Abuk, 15, lost her father and was forced by her uncle into an early marriage situation, despite her and her mothers protests. (Brent Stirton/Reportage for Human Rights Watch; Human Rights Watch)

Exchanging Daughters for Livestock: Child Marriage In South Sudan

In South Sudan, girls who resist marriage face violence from their own families, report Janet Walsh and Gauri van Gulik of Human Rights Watch.

JUBA—“You will marry this old man whether you like it or not,” Aguet’s uncles told her.

Aguet, from South Sudan, was forced at age 15 to marry a 75-year-old man. Her family received 80 cows as dowry in exchange.  “I resisted the marriage,” she told Human Rights Watch. But her uncles beat her and the marriage went ahead. Aguet dropped out of school and went to live with her husband, who now also beats her.

A new Human Rights Watch report—This Old Man Can Feed Us, You Will Marry Him, takes a hard look at child marriage in South Sudan. About 48 percent of girls there between the ages of 15 and 19 are married; some marry as young as 12. Families in South Sudan often arrange marriages without the girls’ consent, with many viewing it as in the girls’ best interest. Families profit from marrying off girls because the groom’s family typically pays dowries of cows, cash, and other gifts to the bride’s kin. South Sudanese girls who try to resist, as Aguet did, may face violent attacks by their own families. A government official told Human Rights Watch about a family that murdered a girl who resisted an arranged marriage.

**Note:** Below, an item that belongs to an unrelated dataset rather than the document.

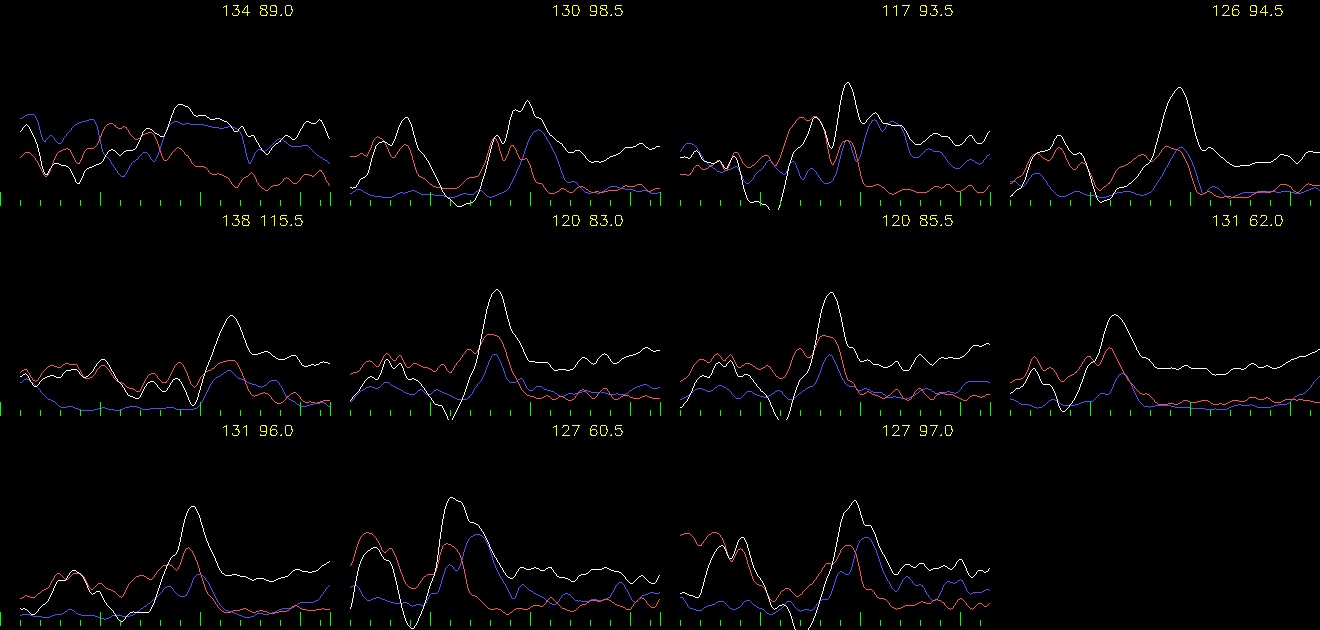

Globally, the numbers of girls subjected to child marriage is staggering. The United Nations estimates that, in 2010, more than 67 million women ages 20 to 24 had married before age 18. Between 2000 and 2011, approximately 34 percent of women now aged 20 to 24 in developing regions were married or in unions before their 18th birthday. Over the next decade, more than 14 million girls under 18 are projected to marry every year.

In South Sudan, Human Rights Watch researchers interviewed 87 girls and women forced to marry as children, and others including government officials, traditional leaders, health care providers and educators. We found that child marriage contributed to domestic violence and marital rape, school dropouts, and reproductive health problems.

Girls and women who married as children told Human Rights Watch how their husbands and in-laws abused them for not being good at chores, for not conceiving, or for asking for financial support. Some said their husbands raped them. “I had refused to have sex with him,” one child bride told us. “But he forced me. My brothers-in-law used to lock me up in the house … so that I can have sex with him.”

Child marriage frequently ends a girl’s education forever. School attendance for girls in South Sudan is already low: government statistics for 2011 show that only 39 percent of primary school students and 30 percent of secondary students were female. Akech, for example, said she loved school and dreamed of becoming a nurse. But at age 14 her uncle forced her marry a man she described as old, gray-haired, and married to another woman. Akech begged her uncle to let her stay in school, but he refused. “Girls are born so that people can eat. All I want is to get my dowry,” he said. An education official told us, “Parents sell their girls. They don’t value education; they value cows.”

“I had refused to have sex with him,” one child bride told us. “But he forced me. My brothers-in-law used to lock me up in the house … so that I can have sex with him.”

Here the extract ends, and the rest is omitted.